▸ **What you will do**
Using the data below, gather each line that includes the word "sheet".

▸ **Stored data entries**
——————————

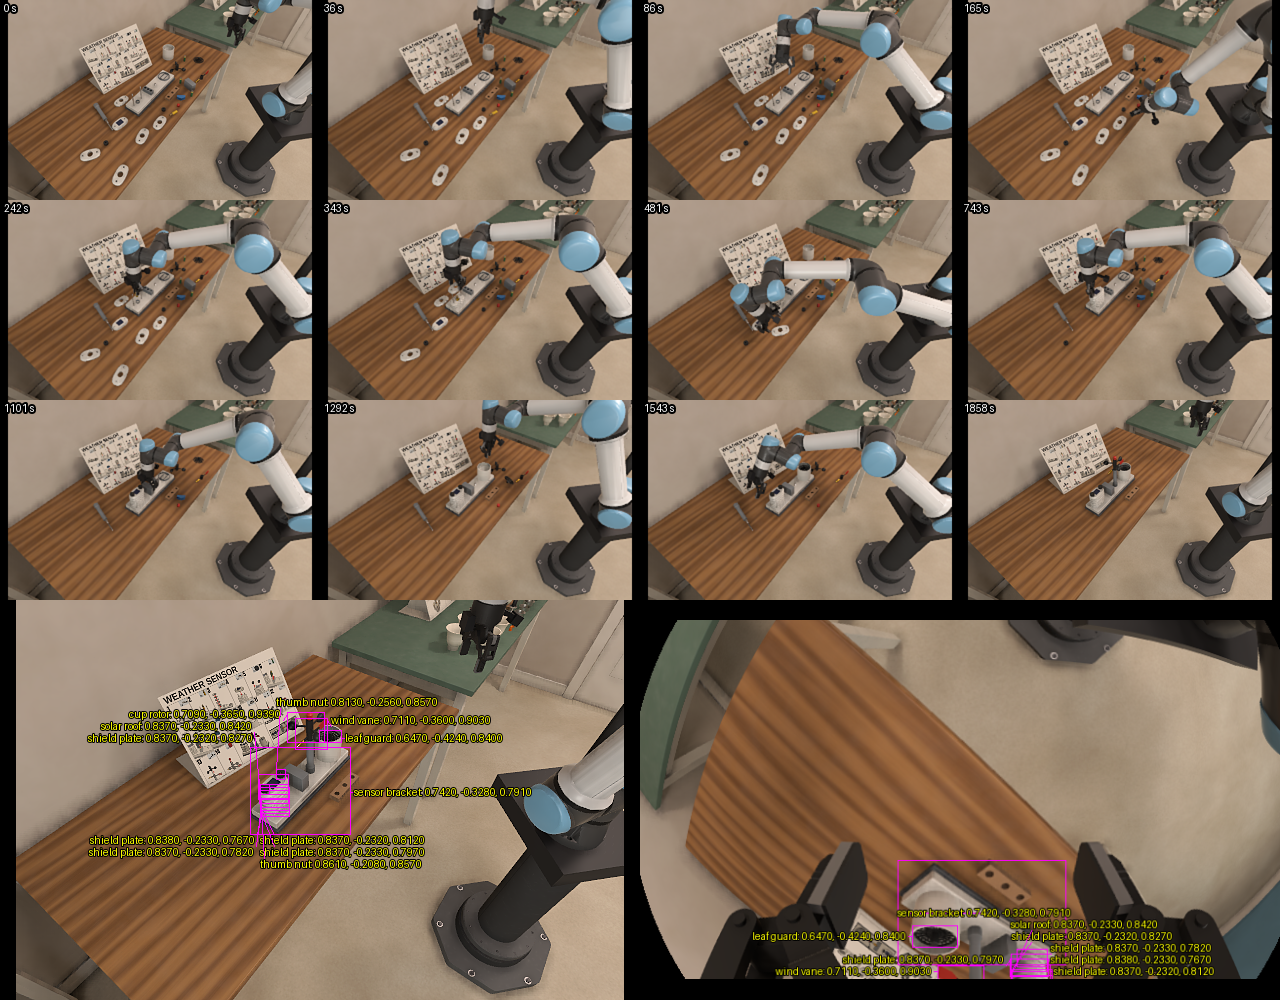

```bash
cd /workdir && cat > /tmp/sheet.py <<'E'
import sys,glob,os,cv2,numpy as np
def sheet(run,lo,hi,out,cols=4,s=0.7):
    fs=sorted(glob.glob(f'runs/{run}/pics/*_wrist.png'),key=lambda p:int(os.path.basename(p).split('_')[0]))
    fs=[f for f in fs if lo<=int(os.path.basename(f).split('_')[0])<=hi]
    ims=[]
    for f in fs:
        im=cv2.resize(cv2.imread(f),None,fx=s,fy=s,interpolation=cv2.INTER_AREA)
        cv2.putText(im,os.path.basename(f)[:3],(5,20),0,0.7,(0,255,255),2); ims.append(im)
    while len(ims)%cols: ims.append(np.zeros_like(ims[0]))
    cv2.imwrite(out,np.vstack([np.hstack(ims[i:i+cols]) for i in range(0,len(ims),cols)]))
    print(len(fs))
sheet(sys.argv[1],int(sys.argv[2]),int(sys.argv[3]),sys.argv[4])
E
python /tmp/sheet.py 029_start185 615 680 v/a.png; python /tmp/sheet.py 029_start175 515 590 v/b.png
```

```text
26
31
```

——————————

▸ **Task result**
cd /workdir && cat > /tmp/sheet.py <<'E'
def sheet(run,lo,hi,out,cols=4,s=0.7):
sheet(sys.argv[1],int(sys.argv[2]),int(sys.argv[3]),sys.argv[4])
python /tmp/sheet.py 029_start185 615 680 v/a.png; python /tmp/sheet.py 029_start175 515 590 v/b.png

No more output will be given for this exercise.